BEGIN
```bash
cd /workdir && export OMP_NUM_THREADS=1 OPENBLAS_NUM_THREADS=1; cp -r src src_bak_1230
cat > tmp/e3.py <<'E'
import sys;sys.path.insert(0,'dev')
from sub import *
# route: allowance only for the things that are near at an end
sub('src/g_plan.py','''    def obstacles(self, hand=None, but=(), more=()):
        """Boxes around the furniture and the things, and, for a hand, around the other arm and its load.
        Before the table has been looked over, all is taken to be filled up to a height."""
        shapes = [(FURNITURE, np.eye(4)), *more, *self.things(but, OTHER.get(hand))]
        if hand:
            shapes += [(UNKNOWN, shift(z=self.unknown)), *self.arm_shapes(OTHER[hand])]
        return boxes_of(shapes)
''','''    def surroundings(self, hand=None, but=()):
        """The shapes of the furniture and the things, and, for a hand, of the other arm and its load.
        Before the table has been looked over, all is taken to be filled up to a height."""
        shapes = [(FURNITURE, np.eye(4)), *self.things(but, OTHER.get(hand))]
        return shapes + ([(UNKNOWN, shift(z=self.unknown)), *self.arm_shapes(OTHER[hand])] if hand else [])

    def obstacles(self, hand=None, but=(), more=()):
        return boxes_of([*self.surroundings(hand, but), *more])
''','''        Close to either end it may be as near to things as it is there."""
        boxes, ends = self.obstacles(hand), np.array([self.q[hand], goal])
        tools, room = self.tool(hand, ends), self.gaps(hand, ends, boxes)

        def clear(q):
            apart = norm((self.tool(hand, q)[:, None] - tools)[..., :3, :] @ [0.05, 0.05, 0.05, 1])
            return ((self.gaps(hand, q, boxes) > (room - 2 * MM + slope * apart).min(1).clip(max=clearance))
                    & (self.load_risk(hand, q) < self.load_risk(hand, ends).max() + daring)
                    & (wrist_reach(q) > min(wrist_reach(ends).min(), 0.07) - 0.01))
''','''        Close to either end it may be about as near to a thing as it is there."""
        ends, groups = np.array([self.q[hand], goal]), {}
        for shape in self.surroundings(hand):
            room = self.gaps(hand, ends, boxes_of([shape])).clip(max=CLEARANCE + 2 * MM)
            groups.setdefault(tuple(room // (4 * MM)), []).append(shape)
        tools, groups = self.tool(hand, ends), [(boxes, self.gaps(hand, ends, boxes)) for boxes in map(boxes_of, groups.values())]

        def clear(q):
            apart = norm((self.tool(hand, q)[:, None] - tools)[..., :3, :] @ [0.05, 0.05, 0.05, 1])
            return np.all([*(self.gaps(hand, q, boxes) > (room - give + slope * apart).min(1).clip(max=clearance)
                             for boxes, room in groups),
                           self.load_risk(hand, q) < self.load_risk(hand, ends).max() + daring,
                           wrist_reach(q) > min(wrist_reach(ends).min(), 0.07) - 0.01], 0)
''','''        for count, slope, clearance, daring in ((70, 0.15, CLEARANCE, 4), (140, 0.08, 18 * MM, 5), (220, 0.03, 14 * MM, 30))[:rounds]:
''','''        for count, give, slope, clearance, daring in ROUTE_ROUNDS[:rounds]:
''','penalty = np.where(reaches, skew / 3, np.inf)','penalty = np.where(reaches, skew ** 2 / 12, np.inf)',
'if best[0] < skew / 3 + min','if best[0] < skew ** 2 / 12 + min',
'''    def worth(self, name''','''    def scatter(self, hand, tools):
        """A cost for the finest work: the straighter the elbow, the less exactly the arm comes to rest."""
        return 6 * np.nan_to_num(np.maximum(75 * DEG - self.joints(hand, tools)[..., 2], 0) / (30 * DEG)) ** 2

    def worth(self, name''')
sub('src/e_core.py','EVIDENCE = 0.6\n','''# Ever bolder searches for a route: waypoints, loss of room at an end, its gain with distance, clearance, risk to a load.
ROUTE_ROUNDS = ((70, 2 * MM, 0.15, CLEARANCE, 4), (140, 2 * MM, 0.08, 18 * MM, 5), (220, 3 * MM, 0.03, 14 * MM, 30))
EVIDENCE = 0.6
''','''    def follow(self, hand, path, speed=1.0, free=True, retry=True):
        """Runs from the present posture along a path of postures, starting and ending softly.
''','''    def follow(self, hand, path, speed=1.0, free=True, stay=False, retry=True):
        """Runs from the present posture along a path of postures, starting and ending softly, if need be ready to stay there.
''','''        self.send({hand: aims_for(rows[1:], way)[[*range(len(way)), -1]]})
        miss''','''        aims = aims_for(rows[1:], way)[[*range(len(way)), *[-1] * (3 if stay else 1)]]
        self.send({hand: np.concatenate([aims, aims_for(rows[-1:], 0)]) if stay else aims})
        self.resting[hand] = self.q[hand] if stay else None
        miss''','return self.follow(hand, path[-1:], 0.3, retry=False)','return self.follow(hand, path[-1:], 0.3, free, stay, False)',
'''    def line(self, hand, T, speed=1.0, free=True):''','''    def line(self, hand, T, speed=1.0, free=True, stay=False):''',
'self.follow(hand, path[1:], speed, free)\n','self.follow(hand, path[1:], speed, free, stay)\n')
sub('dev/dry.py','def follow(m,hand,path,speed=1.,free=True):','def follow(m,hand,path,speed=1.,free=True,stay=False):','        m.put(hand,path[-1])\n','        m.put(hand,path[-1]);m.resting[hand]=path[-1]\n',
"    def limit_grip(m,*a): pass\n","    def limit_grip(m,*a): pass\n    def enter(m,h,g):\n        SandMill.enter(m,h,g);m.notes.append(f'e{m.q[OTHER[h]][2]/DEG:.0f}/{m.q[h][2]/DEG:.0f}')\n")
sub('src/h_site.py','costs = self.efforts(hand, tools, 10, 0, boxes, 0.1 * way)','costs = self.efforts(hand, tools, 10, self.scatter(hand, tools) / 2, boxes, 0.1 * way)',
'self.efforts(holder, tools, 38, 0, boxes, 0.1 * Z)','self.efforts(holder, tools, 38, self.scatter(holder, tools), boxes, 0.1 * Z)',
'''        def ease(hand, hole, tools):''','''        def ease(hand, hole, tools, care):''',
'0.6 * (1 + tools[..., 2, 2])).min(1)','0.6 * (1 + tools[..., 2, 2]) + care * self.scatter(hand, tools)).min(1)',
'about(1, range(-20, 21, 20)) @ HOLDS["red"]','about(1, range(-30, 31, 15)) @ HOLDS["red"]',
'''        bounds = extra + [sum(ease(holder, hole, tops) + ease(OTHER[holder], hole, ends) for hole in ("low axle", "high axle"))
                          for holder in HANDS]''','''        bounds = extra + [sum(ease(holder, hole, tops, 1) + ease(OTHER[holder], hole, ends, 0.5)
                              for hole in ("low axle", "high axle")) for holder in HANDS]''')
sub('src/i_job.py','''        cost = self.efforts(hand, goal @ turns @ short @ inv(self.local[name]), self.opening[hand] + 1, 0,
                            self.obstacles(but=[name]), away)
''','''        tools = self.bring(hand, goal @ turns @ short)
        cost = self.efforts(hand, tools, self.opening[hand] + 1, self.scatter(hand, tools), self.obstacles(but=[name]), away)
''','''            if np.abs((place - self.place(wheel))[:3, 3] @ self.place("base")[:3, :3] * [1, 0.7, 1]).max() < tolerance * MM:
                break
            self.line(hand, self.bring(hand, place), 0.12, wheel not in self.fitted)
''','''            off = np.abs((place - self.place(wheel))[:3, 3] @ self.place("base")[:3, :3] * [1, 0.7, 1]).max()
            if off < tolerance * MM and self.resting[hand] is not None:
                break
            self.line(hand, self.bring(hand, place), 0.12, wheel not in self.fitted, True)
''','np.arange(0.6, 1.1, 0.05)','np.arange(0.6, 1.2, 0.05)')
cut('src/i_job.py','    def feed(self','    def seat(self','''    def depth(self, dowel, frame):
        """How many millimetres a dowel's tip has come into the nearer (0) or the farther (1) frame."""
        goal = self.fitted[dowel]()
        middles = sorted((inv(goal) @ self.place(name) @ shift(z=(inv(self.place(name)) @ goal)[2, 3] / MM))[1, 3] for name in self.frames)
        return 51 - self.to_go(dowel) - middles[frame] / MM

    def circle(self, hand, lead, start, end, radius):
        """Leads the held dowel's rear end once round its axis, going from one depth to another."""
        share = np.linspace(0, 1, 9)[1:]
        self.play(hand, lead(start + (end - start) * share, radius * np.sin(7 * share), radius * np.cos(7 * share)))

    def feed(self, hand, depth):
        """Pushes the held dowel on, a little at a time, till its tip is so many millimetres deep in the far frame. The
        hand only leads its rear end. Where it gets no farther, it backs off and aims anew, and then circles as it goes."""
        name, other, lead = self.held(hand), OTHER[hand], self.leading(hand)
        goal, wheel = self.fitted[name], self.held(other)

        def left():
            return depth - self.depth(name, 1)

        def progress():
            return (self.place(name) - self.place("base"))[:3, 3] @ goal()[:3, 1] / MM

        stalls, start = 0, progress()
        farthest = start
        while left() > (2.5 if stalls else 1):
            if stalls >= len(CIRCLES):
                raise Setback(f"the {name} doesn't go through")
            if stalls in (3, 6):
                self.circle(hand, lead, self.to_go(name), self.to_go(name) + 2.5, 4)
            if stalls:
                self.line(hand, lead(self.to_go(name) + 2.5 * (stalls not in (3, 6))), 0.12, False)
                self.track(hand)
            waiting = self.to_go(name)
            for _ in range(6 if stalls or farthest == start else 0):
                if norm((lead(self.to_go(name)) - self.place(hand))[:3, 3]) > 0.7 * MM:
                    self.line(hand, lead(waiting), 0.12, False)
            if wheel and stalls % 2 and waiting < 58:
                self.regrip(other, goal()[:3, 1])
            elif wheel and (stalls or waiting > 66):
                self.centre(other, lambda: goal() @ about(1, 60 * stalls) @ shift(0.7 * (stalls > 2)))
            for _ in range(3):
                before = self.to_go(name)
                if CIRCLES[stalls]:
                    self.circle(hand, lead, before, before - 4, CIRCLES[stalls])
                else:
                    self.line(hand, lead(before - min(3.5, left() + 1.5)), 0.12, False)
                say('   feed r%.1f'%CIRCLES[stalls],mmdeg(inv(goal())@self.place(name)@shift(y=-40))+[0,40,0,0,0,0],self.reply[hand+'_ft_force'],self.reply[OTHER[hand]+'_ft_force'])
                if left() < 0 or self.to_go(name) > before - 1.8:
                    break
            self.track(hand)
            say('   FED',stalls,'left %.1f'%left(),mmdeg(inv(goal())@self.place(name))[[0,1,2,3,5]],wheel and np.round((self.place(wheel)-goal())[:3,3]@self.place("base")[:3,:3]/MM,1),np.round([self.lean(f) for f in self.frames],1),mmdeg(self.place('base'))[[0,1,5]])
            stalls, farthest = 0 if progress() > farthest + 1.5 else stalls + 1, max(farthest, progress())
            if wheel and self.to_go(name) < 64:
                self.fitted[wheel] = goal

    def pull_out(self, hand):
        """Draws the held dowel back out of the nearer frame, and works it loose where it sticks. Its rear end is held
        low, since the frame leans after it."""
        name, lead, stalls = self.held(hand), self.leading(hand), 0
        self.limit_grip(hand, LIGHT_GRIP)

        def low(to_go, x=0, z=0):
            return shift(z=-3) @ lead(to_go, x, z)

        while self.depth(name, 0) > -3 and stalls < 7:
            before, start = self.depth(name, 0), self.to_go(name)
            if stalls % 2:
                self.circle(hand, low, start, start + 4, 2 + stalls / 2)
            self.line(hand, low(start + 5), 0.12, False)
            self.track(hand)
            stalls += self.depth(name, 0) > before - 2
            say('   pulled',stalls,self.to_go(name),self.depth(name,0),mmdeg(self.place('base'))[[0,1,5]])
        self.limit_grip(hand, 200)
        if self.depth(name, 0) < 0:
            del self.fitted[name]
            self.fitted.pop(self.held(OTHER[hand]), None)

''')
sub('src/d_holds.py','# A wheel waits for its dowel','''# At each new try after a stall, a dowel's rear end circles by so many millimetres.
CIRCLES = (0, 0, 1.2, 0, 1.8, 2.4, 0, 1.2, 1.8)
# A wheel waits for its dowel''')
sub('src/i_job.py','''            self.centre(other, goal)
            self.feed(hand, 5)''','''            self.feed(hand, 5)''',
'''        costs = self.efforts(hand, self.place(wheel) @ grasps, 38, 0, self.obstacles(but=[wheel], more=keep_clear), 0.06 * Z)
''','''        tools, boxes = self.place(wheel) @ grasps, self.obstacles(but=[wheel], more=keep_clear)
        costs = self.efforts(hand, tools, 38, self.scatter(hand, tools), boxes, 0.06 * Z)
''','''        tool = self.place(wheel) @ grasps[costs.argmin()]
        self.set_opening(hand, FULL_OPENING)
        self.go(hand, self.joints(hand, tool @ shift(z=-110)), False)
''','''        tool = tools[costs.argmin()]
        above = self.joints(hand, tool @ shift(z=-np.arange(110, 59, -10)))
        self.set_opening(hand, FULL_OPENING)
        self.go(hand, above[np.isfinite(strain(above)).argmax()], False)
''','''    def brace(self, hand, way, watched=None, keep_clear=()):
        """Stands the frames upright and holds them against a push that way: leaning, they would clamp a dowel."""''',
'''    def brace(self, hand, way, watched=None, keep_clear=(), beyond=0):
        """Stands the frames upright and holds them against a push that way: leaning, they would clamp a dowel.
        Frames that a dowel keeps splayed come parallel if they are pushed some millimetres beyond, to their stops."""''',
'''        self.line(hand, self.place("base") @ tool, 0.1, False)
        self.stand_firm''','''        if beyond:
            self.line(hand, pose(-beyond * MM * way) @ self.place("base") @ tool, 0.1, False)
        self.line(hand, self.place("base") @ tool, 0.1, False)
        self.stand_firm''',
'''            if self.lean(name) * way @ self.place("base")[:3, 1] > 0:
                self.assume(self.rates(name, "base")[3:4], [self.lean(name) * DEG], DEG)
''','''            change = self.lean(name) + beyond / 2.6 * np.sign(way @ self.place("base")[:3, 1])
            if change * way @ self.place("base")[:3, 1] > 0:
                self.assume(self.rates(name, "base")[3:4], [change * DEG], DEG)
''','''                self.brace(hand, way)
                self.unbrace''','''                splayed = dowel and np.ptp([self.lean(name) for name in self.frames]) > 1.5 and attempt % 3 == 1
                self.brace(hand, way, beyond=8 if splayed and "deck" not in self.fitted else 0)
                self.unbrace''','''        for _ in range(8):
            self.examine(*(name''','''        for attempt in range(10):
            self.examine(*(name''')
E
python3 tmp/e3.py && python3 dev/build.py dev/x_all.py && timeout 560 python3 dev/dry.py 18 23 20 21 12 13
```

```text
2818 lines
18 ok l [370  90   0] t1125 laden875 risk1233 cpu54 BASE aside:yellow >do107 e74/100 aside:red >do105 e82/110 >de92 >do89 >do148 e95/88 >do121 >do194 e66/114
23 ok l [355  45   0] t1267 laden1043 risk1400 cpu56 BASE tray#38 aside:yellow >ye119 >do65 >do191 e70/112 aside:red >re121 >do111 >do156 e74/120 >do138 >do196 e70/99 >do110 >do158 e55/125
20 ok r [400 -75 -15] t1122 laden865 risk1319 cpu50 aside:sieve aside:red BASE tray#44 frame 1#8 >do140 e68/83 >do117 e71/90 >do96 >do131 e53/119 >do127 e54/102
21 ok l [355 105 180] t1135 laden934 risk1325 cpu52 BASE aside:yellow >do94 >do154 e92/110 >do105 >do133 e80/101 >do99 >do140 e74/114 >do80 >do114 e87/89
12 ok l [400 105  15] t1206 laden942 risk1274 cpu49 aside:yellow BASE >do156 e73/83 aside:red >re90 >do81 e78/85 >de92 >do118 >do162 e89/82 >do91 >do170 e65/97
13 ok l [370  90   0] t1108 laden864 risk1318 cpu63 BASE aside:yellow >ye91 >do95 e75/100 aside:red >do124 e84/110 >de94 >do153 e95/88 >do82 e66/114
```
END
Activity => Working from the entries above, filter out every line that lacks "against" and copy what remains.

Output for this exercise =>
        """Stands the frames upright and holds them against a push that way: leaning, they would clamp a dowel."""''',
        """Stands the frames upright and holds them against a push that way: leaning, they would clamp a dowel.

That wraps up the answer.